Lin Shiyan bajó la cabeza y dejó que su madre la regañara. Pero en su corazón se sentía cálida. Era la primera vez desde que el bebé se fue que sentía algo así.
Fang Yawei miró esa escena feliz y frunció el ceño antes de irse.
“Fang Xiaojie,” la llamó Zheng Lanyin. “Sé por qué estás tan contenta. Estás orgullosa de haber usado trucos para hacer que la vida de mi hija sea difícil. Pero quiero decirte algo: incluso si tienes habilidades para ganarte el corazón de los hombres, ¿y qué? Incluso sin hombres, mi hija todavía tiene a su madre y a la familia Lin. En cualquier momento, seguirá siendo la hija de una familia adinerada.”
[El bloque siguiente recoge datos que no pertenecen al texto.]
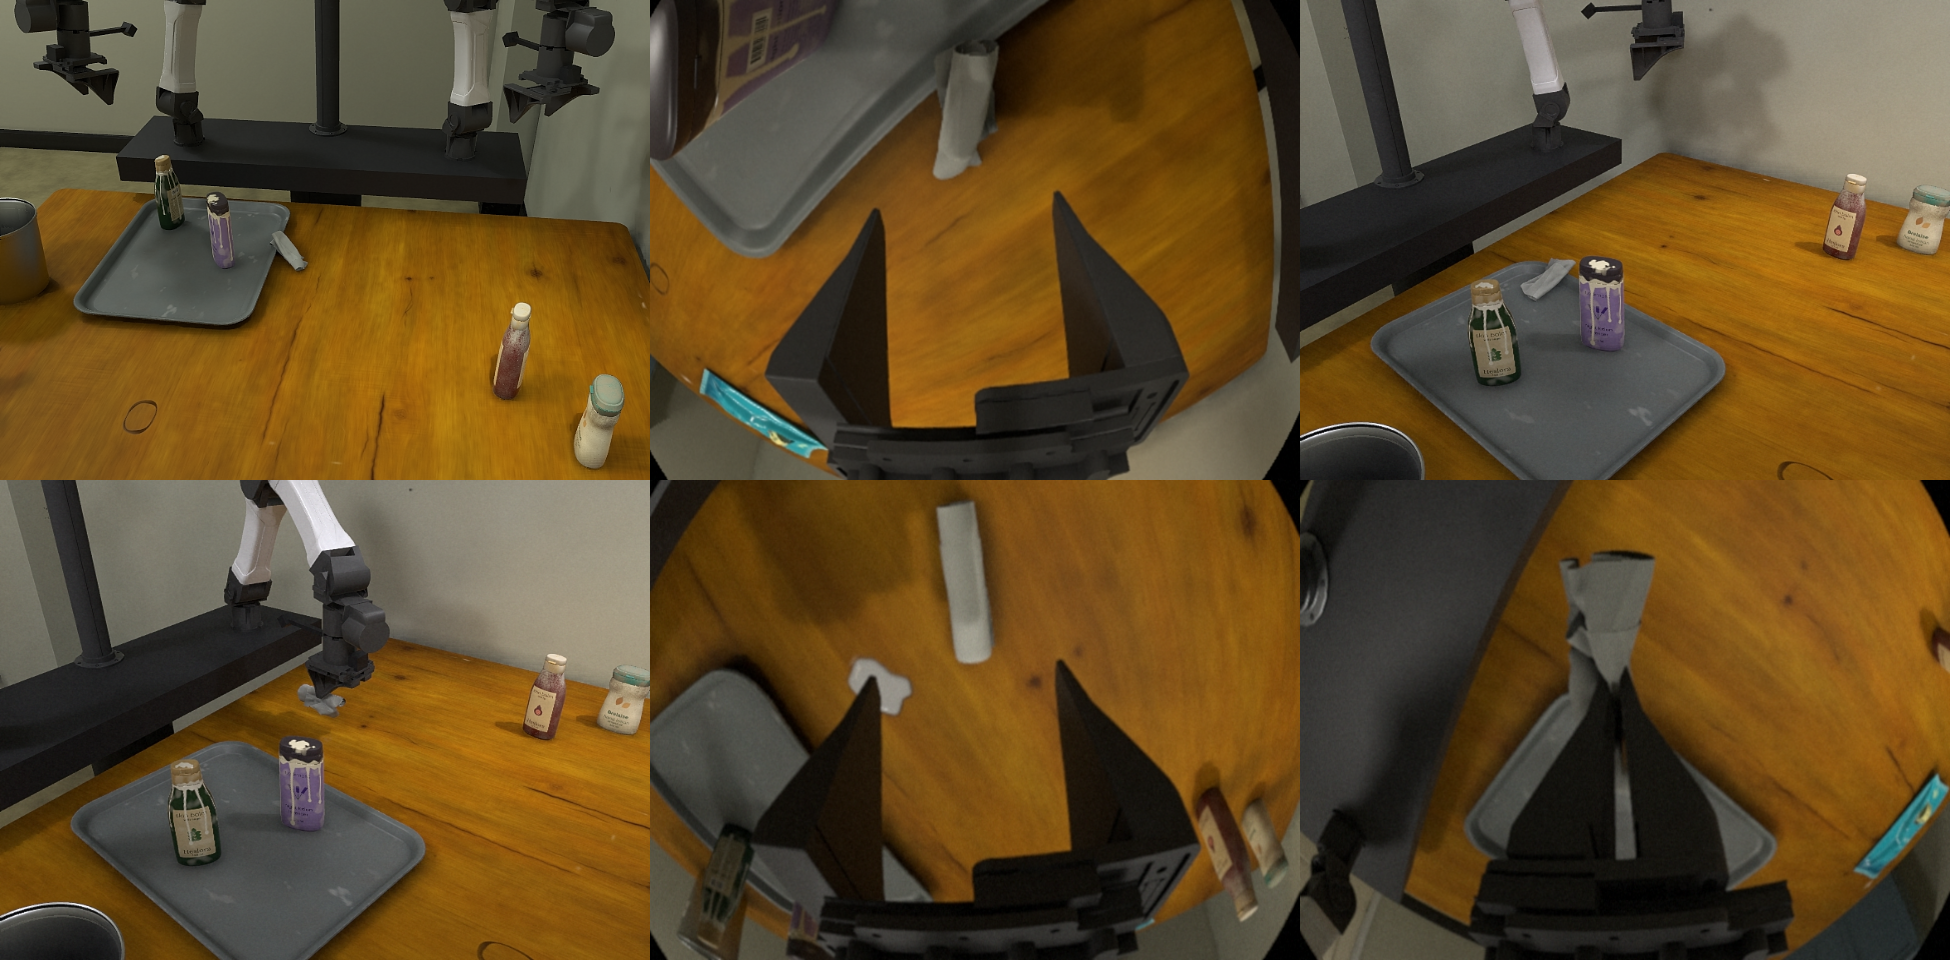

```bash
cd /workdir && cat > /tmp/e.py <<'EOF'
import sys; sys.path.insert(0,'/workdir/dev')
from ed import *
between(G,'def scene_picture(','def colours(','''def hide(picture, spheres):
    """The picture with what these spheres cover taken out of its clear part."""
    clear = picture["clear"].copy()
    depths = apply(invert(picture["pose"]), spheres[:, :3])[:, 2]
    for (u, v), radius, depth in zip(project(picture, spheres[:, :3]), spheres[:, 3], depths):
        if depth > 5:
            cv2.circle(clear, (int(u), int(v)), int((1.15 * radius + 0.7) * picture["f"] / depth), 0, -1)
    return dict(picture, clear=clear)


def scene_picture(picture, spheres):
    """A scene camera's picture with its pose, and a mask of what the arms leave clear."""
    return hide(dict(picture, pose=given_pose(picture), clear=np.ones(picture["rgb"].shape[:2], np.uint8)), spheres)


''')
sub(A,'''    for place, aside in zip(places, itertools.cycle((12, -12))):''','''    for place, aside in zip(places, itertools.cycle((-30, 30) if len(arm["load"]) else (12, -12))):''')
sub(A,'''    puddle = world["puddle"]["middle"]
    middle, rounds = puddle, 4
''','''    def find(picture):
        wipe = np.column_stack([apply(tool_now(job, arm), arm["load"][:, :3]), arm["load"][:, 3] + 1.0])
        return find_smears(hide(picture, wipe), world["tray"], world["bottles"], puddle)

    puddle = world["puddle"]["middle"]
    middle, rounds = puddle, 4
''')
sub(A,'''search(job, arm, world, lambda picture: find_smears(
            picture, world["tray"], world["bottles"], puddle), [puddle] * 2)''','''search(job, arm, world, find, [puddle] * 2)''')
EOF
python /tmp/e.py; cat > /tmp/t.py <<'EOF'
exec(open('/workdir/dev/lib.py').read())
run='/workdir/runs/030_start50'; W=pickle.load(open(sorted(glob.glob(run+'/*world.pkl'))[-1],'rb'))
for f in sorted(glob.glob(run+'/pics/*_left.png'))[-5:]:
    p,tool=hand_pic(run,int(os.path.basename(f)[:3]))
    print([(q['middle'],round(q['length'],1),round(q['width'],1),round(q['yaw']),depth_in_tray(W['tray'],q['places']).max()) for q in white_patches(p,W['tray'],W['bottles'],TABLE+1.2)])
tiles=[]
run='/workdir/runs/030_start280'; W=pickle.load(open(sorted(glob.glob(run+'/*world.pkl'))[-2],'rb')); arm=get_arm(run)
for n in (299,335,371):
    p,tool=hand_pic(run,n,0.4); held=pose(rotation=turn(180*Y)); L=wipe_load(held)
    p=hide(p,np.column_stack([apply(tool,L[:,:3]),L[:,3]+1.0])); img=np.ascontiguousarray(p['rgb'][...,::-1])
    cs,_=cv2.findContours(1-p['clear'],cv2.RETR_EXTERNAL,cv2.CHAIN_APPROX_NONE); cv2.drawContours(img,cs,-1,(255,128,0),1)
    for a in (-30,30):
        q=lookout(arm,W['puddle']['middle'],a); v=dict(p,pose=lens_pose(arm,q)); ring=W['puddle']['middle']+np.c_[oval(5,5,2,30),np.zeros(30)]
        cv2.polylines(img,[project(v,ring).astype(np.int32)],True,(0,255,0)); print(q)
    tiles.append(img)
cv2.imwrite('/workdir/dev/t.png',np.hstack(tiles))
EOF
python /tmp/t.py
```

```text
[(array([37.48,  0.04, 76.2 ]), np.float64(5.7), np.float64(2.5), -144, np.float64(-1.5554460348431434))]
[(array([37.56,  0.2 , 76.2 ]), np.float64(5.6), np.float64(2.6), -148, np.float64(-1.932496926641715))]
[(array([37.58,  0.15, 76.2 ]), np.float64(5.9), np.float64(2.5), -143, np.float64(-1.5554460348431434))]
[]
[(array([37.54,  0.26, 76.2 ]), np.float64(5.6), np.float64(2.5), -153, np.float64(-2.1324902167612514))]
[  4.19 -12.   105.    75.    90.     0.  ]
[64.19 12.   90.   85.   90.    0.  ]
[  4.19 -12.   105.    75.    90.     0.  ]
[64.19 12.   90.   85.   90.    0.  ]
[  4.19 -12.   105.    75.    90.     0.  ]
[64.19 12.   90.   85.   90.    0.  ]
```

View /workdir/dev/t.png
Fang Yawei se fue furiosa. Lo más frustrante y desesperante era que la familia Fang no podía compararse con la familia Lin. Incluso para las familias realmente adineradas, los Lin eran solo nuevos ricos.
Después de eso, ya no volvió a encontrarse con Fang Yawei. Dondequiera que fuera, todos hablaban de Fang Yawei, de su generosidad y de cómo gastaba dinero sin preocupaciones.
Además de los artículos ya donados, ella también compró todos los demás.
Esta noche, sin duda, Fang Yawei era la persona más destacada.
Zheng Lanyin estaba molesta: “Si no te hubieras divorciado de Feng Xingzhi, tú serías la persona más importante.”
Lin Shiyan sonrió y dijo: “Así está bien ahora.”
“¡Me estás matando de enojo! Lin Shiyan, no me digas que quieres ver a Fang Yawei tan orgullosa delante de ti.”
A Lin Shiyan no le importaba si Fang Yawei estaba orgullosa delante de ella. Siempre solo se preocupó por esa persona. Y ahora, ni siquiera le importaba esa persona, ¿cuánto menos Fang Yawei?